Because Ernest never left things to chance.
There must be something in that strongbox he didn’t want Percy to see but he did want the two brothers to see.
What? And why now? If the missing tiara or torque really were inside, as protected assets, no one could legally sell them – so what was Ernest playing at?
She couldn’t see the plan yet – but with Ernest, there was always a plan.
They followed Ernest, Hugo’s brogues striking the flagstones in step with Marmalade’s click clacking paws, while Hamish muttered about Tudor trunks.
Christina’s mind whirred imagining what was in the box – she’d never touched a tiara, and she would love to handle the torque, admire its craftmanship.
The corridor narrowed, the noise of the auction preparations receding as they moved away from the bustle. As they passed the drawing room, Hugo disappeared. Christina glanced at her watch – nearly noon.
The strongbox waited at the end of the north corridor, tucked into a recess in the panelling like it had grown there.
Squat, square, and roughly the length of a suitcase, it looked heavy enough to snap a toe.
Thick iron bands criss-crossed its darkened timber, each fixed with hand-forged rivets; age had softened the metal to a mottled grey brown.
At its centre sat a worn brass escutcheon, its keyhole dark as a staring pupil.
‘Seventeenth century,’ Hamish murmured, crouching beside it. ‘Stuart, I’d say. Look at the ironwork, too uniform to be Tudor, and this style of rivet came in decades later.’ His voice had that familiar note of satisfaction he reserved for being right.
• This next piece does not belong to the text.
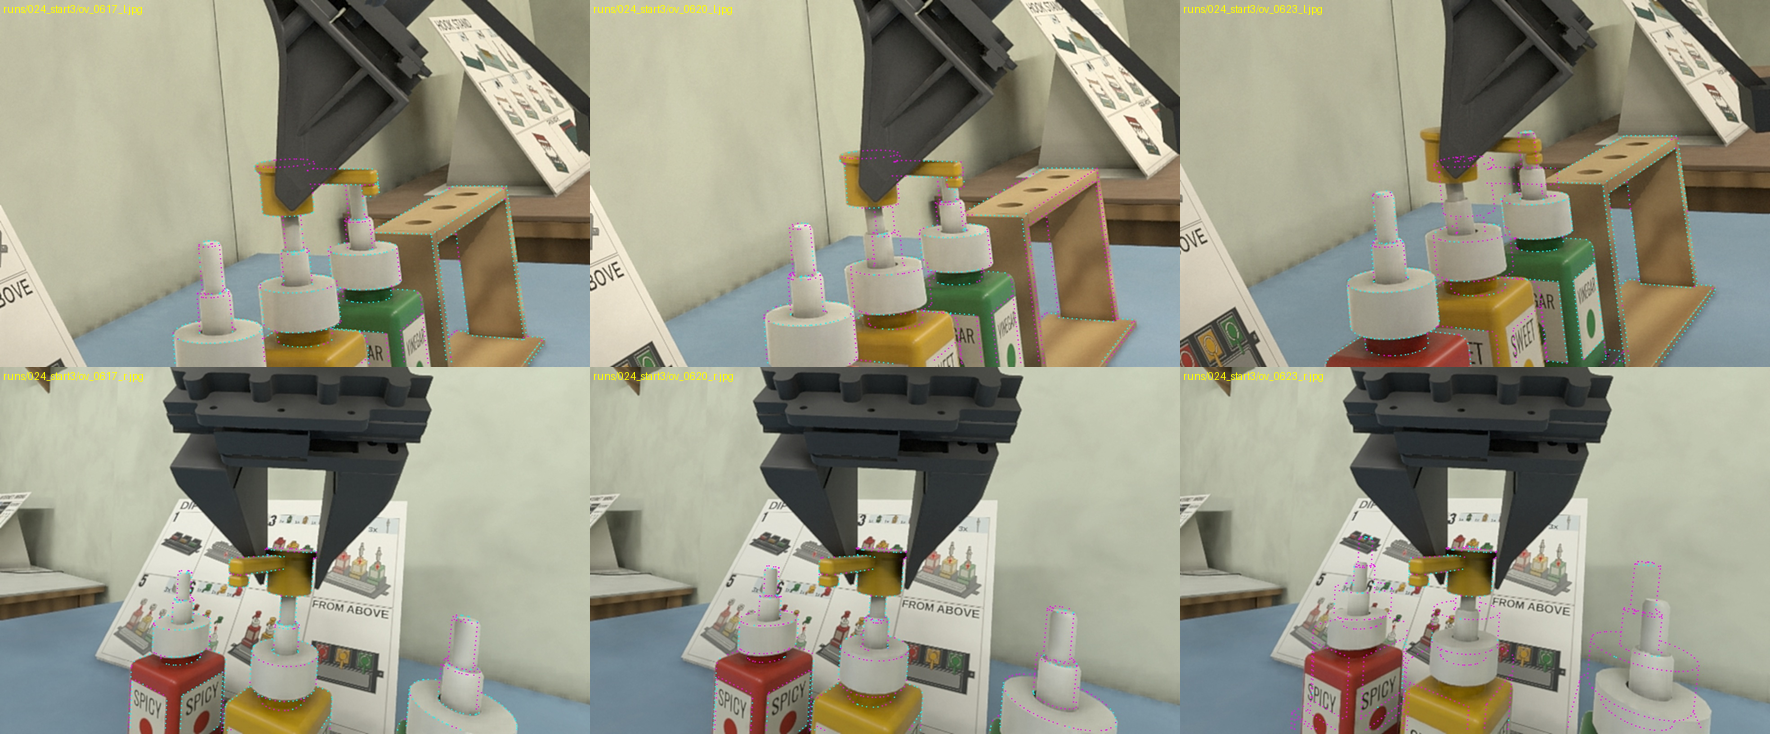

Christina watched him run a fingertip along the nearest iron band, his expression sharpening with curiosity. She knew that look; he wasn’t admiring the strongbox anymore; he was hunting for a way in.
He tested the lock first, gently, almost absently, then shifted his attention to the corners. He pressed along the seams, tapped the sides with his knuckles, pushed against a panel with the heel of his hand.
‘These old smiths loved a secondary catch . . .’ he murmured, ‘sometimes a false panel.’
He leaned closer, brushing dust from the lid. Christina saw his posture change to alert, intent. He traced a small irregularity in the wood, pushed, then pulled. Something clicked. Christina jumped, her eyes darting from Hamish – his eyes wide – to Ernest, who didn’t so much as blink.
A sliver of panel slid free beneath Hamish’s thumb.
‘Well, would you look at that,’ said Ernest.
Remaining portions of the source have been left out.